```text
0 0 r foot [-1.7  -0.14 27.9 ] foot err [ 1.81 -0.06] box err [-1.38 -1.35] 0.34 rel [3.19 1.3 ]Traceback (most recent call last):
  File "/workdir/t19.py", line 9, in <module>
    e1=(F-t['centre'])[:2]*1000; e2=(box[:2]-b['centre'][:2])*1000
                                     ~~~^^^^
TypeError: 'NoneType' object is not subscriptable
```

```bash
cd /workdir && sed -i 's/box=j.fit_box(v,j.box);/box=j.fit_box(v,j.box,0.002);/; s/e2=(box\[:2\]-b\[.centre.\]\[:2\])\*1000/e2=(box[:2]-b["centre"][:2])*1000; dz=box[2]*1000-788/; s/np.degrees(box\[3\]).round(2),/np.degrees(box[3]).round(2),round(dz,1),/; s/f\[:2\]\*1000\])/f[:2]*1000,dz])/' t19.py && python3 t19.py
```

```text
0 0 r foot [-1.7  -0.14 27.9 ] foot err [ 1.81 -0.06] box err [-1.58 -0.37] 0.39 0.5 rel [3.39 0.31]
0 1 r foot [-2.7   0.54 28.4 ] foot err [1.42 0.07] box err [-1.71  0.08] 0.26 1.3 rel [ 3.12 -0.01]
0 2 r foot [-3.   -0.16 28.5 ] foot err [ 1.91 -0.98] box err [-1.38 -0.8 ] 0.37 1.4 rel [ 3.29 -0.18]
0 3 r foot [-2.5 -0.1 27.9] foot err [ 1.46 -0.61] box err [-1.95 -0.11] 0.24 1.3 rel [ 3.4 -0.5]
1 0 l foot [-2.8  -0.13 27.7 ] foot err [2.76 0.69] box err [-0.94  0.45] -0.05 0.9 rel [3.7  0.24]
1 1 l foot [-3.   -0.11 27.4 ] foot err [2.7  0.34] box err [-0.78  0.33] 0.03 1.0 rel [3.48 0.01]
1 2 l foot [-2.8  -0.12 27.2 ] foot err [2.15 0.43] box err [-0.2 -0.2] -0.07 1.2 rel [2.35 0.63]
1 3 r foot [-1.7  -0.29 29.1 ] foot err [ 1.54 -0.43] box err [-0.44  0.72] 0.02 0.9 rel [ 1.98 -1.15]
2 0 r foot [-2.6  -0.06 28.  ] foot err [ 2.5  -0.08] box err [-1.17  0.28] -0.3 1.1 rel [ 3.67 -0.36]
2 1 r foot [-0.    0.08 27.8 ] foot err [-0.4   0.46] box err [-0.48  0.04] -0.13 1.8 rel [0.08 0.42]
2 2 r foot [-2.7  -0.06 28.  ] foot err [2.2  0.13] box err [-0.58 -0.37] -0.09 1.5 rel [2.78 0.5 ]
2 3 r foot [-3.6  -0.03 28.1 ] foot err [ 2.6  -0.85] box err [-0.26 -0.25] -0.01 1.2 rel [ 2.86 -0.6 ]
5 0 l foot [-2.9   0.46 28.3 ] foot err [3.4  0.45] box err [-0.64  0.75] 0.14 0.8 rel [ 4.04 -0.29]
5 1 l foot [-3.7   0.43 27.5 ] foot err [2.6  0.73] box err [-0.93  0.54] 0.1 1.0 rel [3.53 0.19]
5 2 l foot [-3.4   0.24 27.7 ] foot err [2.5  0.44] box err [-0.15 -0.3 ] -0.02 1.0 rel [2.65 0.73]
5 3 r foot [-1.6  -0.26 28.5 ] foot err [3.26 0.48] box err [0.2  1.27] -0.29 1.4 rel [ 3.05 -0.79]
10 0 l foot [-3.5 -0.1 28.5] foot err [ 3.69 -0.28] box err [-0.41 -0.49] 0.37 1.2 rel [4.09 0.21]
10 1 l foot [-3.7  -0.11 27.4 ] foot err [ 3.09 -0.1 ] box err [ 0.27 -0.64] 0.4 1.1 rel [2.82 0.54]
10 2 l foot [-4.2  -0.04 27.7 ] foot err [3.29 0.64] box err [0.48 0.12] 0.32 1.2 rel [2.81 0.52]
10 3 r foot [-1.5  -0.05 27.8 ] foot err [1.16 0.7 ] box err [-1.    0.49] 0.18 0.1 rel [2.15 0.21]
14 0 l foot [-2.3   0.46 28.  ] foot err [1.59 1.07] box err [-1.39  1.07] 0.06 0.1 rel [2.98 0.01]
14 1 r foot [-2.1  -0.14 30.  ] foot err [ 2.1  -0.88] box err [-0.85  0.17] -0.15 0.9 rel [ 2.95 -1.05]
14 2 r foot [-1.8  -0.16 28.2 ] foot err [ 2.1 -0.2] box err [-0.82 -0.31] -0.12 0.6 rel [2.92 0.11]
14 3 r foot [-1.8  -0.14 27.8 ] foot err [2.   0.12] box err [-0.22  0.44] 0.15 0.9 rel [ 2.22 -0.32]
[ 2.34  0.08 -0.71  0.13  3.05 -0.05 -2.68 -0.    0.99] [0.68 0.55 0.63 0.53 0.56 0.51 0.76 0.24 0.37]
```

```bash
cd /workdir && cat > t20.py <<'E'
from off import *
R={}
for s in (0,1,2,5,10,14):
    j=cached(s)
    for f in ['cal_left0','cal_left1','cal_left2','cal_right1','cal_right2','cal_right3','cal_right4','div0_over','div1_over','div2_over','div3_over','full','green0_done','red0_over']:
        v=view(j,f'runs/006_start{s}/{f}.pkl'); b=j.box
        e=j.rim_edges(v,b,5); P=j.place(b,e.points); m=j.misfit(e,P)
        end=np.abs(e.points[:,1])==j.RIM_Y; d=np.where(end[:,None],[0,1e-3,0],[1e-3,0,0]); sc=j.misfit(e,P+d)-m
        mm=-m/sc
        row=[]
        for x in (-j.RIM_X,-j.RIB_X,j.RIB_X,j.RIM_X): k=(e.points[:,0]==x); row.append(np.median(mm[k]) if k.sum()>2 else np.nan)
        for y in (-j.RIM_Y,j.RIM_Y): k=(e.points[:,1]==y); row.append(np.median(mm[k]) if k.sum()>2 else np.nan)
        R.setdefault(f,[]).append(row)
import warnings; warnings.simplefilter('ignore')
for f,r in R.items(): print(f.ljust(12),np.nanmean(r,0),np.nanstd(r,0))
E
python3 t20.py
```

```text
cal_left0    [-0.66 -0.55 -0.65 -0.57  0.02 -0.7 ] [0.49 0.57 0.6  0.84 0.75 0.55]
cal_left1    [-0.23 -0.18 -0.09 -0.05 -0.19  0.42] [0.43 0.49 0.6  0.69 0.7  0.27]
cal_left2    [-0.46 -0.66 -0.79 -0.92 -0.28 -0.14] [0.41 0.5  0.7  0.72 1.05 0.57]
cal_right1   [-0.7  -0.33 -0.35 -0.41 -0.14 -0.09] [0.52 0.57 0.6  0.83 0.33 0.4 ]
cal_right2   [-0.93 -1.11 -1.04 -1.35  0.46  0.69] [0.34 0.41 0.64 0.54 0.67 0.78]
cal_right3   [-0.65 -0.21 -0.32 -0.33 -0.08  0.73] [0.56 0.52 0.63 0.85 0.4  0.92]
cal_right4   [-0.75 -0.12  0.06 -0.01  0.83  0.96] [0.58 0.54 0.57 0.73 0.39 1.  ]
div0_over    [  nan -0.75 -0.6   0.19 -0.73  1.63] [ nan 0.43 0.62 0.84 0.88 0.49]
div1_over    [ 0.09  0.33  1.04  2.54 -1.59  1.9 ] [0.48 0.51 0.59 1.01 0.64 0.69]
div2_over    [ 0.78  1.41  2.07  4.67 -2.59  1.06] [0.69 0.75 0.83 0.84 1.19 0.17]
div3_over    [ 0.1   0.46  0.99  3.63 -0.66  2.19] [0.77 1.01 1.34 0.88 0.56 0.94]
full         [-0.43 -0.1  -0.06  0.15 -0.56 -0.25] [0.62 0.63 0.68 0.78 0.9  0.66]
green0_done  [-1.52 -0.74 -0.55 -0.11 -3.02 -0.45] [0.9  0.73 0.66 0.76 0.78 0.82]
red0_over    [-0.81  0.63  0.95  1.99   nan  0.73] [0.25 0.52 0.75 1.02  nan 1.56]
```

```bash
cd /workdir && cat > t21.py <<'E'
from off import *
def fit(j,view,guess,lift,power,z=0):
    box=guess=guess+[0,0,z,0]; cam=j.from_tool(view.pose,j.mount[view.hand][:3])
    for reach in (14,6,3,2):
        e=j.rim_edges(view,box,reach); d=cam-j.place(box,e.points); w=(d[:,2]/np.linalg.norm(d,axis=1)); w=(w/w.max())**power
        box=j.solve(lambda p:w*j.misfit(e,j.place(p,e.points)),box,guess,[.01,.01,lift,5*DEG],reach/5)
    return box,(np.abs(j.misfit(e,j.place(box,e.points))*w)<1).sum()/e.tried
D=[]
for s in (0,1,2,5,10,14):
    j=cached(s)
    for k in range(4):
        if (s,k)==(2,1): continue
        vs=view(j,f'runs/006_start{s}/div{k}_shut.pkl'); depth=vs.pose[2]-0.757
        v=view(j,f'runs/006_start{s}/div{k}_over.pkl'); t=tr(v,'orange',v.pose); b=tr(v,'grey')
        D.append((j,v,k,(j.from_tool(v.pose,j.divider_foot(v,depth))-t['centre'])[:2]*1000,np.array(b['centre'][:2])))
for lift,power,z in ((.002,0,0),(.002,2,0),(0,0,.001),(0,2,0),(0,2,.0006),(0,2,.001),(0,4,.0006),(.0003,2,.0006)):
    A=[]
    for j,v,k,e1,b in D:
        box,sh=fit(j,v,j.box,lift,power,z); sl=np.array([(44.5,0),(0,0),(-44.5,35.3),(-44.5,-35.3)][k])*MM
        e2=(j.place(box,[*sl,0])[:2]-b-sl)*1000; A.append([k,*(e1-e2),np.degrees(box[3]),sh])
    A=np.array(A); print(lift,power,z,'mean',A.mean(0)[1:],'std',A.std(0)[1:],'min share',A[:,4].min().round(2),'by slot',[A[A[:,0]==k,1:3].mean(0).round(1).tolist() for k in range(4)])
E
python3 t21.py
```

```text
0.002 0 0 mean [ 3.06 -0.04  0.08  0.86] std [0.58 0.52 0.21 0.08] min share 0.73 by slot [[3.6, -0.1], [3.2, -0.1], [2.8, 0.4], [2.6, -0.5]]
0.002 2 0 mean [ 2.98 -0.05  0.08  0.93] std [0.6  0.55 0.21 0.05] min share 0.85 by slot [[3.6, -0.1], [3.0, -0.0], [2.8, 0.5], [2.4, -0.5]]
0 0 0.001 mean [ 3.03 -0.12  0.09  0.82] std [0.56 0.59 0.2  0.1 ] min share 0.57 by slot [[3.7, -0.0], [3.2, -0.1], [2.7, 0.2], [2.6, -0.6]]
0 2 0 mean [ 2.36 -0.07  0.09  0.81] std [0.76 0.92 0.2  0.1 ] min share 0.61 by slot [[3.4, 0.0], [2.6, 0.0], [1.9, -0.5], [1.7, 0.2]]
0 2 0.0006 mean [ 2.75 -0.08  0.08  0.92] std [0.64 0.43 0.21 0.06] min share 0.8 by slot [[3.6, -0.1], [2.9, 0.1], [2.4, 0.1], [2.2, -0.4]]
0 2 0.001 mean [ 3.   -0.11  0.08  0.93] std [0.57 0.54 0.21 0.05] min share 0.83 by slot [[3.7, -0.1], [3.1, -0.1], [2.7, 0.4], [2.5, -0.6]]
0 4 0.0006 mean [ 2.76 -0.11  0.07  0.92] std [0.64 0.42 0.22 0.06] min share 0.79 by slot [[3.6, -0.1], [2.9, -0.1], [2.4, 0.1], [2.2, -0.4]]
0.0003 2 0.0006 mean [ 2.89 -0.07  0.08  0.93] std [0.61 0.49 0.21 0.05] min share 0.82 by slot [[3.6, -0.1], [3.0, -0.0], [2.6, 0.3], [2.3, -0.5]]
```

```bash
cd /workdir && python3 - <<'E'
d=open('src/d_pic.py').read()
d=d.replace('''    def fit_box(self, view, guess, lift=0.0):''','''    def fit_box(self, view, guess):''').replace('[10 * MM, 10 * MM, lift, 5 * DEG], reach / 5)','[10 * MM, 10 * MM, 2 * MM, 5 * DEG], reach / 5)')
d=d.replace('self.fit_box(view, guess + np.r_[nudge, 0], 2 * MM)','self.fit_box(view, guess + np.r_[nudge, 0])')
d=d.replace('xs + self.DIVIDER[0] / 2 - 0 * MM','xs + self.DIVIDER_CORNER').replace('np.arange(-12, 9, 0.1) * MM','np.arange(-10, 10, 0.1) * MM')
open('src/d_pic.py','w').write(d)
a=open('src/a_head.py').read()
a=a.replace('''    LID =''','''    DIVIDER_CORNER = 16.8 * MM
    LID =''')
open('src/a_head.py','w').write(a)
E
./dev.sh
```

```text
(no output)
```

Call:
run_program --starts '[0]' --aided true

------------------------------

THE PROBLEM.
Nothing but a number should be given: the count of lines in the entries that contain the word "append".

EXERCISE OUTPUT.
5